According to a recent report, the Philippines is one of the top three countries contributing to ocean plastic pollution, behind only China and India. And Manila, the capital, generates the most plastic litter of any urban area in the world.

The country’s status as a “sachet economy” plays a major role in its plastic problem. These palm-size packets allow low-income consumers to buy single servings of nearly anything for pennies: shampoo, toothpaste, lotions, laundry soap, food, and drinking water. They give people access to higher quality products that they might not otherwise be able to afford. But sachets are made of a complex sandwich of plastic and aluminum (picture ketchup and hot sauce packets) that is nearly impossible to recycle. And the country uses nearly 60 billion of these sachets a year, enough to blanket metropolitan Manila a foot deep.

Compounding the problem are issues with waste disposal. One report found that 74 percent of plastic marine pollution in the Philippines comes from trash that has been collected but is dumped into the water by haulers to cut costs or into landfills poorly located near waterways. And garbage collection is unreliable in poorer communities, where people are most likely to use sachets.

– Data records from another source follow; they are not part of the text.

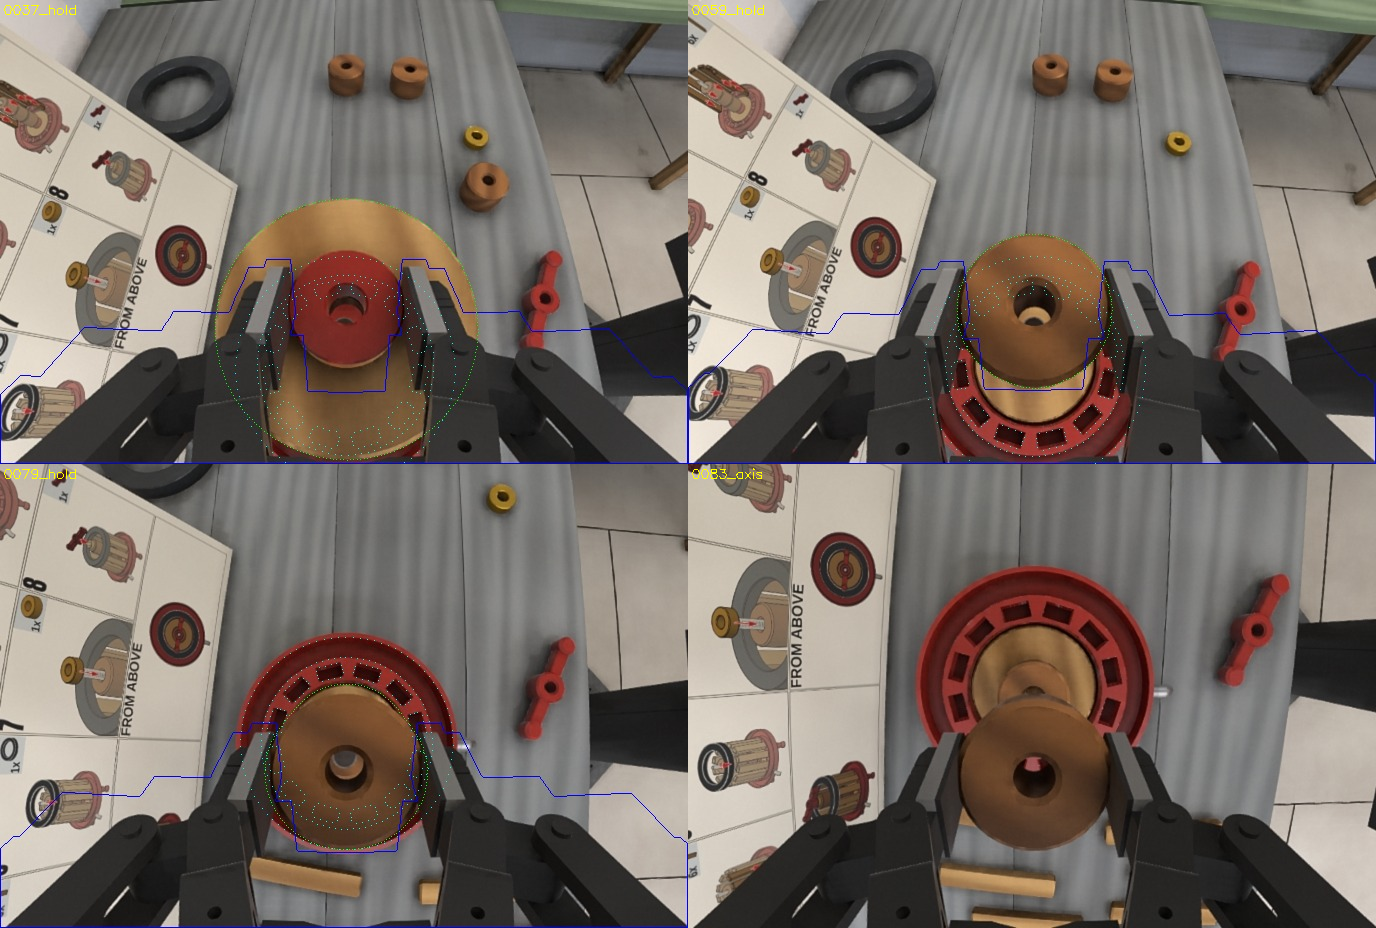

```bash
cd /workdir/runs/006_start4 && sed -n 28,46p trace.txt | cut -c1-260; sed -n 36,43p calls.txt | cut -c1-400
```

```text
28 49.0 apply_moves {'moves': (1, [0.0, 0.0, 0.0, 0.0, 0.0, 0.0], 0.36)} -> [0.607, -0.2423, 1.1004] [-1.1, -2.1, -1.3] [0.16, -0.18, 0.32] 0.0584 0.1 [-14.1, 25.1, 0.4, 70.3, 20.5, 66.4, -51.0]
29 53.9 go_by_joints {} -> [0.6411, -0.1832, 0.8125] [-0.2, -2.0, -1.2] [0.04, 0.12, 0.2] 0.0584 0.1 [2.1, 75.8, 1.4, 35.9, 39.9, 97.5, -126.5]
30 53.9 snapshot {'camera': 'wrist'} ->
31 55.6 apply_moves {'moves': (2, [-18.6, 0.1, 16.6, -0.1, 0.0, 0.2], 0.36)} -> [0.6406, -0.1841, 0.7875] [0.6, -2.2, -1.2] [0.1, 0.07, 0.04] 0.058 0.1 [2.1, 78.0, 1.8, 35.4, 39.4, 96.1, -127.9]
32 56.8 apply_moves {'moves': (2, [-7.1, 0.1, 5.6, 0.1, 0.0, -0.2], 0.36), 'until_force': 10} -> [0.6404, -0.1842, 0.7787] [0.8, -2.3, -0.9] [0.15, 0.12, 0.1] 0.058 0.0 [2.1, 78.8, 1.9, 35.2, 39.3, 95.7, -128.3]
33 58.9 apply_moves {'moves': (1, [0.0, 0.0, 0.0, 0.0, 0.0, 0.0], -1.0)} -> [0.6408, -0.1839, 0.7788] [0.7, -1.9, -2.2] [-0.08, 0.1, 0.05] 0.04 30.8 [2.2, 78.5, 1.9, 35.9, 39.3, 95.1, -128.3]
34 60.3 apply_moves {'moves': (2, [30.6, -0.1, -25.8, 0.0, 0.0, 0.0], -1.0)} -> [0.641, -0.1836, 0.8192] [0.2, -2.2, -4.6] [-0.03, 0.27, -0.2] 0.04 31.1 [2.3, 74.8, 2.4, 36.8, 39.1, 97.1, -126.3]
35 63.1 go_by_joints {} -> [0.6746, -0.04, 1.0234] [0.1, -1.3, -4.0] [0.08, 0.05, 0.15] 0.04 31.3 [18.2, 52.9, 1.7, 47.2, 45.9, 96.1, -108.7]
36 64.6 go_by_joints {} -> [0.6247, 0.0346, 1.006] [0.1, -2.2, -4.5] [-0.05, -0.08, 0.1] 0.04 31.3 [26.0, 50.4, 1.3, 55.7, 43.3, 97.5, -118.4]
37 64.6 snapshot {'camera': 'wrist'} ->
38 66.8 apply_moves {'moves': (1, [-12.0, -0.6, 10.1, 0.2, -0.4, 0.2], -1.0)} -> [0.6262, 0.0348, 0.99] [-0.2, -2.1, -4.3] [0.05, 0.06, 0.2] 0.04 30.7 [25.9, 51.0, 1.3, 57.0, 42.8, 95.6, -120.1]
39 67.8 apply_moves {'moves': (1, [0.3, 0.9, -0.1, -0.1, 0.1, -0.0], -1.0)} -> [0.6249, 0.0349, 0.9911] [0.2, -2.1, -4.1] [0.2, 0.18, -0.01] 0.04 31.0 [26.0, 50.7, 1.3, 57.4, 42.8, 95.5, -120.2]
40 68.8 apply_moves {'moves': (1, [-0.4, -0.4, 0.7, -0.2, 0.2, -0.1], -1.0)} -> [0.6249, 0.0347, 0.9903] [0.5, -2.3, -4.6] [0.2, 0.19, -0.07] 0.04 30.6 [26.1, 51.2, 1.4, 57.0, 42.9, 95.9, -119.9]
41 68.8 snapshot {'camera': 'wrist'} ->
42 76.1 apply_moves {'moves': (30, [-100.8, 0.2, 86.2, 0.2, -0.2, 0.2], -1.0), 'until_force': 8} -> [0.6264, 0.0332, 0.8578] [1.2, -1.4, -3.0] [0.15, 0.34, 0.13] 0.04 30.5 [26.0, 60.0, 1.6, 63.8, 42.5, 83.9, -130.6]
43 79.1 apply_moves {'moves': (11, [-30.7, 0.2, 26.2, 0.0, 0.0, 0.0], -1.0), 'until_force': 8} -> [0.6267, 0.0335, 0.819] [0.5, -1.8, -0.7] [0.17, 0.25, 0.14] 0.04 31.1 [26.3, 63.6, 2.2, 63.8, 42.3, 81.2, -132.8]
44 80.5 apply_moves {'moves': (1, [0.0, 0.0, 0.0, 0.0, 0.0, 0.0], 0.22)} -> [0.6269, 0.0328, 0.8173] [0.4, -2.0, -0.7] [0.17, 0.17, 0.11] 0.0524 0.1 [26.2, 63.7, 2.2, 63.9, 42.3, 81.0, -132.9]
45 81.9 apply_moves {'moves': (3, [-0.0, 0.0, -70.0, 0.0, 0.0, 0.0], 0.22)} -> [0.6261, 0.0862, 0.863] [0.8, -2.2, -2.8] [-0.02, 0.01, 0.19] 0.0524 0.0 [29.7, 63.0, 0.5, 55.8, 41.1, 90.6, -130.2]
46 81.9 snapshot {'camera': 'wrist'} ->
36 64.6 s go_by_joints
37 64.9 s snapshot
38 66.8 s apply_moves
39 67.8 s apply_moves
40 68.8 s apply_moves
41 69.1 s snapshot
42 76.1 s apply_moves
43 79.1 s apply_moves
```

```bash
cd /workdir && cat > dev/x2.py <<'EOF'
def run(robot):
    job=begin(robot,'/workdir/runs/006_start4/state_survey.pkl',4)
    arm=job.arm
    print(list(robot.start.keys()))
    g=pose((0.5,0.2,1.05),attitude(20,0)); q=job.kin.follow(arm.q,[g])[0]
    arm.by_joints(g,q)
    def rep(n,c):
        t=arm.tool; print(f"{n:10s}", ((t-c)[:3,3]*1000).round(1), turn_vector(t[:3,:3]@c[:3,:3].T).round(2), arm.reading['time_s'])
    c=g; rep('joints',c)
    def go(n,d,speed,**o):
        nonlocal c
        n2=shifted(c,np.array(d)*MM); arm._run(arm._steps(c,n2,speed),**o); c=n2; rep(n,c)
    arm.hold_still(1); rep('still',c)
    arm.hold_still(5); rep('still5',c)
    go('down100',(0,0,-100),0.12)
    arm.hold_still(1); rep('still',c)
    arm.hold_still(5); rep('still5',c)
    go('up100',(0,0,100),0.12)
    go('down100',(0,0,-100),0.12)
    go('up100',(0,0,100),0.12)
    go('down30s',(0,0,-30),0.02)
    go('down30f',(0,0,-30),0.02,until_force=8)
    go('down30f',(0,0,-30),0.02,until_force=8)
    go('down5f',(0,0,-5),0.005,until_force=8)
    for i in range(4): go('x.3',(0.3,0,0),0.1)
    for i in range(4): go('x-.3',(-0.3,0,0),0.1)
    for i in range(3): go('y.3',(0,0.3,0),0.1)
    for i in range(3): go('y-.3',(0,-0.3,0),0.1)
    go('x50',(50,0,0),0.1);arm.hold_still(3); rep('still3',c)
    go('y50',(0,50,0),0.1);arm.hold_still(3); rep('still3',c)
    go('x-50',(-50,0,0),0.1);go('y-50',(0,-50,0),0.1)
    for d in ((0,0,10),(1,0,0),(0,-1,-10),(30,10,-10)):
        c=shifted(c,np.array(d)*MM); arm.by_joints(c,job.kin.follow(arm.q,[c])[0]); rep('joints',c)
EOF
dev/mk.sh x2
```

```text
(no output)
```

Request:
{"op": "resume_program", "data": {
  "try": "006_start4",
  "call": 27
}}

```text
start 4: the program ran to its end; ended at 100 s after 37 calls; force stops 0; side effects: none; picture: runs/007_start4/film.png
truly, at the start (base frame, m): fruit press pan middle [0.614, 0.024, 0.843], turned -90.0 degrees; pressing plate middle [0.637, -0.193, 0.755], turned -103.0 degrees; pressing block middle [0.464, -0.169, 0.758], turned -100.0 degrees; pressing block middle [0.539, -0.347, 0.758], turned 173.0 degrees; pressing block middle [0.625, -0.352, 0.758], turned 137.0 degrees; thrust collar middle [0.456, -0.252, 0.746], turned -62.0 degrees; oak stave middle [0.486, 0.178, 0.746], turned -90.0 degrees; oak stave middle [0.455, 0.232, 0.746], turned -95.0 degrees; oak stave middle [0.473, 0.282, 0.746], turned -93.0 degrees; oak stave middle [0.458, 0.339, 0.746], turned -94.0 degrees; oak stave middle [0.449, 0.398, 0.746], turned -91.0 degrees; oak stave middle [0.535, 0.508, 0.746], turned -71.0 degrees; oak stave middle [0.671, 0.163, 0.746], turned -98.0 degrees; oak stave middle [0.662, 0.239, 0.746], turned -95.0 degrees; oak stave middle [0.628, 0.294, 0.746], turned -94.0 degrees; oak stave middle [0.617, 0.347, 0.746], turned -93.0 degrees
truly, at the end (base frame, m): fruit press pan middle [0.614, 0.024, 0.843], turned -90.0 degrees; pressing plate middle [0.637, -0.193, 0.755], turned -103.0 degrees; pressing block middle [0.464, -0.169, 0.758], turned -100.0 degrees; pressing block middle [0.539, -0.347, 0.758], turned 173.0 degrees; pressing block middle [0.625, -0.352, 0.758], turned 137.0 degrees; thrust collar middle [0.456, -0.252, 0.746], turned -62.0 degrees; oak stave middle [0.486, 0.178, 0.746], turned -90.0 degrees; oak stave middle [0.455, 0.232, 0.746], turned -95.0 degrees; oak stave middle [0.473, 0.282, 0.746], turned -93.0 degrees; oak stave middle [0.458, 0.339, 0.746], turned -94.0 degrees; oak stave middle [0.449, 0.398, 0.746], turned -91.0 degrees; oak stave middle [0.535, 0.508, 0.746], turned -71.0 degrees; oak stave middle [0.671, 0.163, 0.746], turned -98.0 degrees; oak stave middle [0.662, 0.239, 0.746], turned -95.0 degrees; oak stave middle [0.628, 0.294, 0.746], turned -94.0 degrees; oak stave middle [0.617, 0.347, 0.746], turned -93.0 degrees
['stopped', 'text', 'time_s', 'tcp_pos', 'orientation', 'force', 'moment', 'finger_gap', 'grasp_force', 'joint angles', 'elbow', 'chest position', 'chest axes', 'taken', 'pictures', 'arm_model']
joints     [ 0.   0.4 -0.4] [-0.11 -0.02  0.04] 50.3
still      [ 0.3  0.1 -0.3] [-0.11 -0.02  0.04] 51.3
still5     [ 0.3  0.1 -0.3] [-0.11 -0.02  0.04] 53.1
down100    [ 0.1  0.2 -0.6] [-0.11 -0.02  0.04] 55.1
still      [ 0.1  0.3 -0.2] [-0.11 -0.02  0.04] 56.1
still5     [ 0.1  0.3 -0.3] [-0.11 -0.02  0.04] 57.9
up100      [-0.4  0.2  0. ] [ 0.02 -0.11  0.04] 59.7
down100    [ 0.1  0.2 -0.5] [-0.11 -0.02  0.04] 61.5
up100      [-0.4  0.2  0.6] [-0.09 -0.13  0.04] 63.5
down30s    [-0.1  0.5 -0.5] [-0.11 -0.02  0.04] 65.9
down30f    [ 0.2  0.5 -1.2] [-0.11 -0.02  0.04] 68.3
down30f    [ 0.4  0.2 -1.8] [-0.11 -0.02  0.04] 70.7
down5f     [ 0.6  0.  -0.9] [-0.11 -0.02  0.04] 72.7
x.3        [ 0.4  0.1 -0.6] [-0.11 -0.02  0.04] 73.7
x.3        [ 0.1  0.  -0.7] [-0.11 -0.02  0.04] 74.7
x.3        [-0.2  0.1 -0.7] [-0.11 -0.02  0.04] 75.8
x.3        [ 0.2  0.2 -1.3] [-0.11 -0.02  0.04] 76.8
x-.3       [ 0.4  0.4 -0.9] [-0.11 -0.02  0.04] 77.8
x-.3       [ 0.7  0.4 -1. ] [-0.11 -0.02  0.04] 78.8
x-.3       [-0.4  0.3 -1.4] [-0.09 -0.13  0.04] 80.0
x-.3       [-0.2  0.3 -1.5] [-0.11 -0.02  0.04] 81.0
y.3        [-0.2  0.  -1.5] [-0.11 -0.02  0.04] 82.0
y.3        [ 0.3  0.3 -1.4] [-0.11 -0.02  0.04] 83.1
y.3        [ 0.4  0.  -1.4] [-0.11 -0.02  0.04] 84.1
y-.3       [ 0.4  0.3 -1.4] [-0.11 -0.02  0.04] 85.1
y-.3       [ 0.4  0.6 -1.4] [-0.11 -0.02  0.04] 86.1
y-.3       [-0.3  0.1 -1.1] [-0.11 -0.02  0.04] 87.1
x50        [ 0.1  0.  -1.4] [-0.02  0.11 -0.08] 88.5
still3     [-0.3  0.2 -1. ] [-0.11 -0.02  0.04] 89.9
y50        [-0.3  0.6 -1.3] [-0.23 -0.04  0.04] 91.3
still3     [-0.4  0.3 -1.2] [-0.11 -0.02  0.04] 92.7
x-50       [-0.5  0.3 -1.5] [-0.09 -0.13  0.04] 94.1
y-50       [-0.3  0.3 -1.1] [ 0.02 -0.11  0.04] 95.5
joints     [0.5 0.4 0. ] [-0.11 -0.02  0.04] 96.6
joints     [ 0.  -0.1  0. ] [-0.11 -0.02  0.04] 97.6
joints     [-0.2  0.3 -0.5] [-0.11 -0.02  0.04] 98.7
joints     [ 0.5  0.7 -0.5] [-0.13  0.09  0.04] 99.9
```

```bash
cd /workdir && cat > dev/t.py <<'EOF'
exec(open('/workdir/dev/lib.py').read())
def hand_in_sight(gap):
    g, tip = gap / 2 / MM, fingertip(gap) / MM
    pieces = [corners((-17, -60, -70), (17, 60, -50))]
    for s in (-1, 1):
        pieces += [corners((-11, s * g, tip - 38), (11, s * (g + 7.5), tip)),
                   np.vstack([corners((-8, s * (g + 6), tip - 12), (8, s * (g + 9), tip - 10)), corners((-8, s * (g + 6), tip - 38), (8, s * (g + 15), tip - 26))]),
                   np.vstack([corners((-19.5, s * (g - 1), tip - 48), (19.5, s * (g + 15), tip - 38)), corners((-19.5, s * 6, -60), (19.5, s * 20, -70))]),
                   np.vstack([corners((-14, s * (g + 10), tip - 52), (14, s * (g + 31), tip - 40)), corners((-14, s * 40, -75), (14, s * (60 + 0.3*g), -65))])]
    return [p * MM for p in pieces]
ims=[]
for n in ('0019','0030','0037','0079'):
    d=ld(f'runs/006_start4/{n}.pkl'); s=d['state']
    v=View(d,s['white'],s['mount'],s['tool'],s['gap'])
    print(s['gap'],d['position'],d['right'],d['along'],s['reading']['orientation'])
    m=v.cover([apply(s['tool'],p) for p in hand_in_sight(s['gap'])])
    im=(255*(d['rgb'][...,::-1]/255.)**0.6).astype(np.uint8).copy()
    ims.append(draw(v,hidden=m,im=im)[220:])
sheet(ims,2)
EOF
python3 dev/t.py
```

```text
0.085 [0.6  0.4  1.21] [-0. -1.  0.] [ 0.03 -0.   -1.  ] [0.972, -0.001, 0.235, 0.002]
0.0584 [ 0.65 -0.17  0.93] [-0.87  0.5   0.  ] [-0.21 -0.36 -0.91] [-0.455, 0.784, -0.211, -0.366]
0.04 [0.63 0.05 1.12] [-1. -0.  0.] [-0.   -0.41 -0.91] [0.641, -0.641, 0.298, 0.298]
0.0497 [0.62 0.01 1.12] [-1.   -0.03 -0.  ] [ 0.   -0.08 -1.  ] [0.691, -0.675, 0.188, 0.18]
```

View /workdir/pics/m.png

The Rotaract Club of Tagbilaran, on the island of Bohol, is focusing on the issue of single-use plastics. Working with Fablab Bohol Philippines, the country’s first state-of-the-art digital fabrication laboratory, members of the club designed prototypes for souvenir items made of recycled spoons from nearby ice cream shops. The project won an award during a national Rotaract competition. The club also is working to reduce plastic straw use by selling metal straws in a locally handcrafted pouch. “Maybe sooner or later, our country will no longer be the third-largest plastic polluter, but be the third least,” says Jerome Manatad, who launched the spoon project during his year as club president. “We believe that taking simple action today can build a better future for the generations to come.”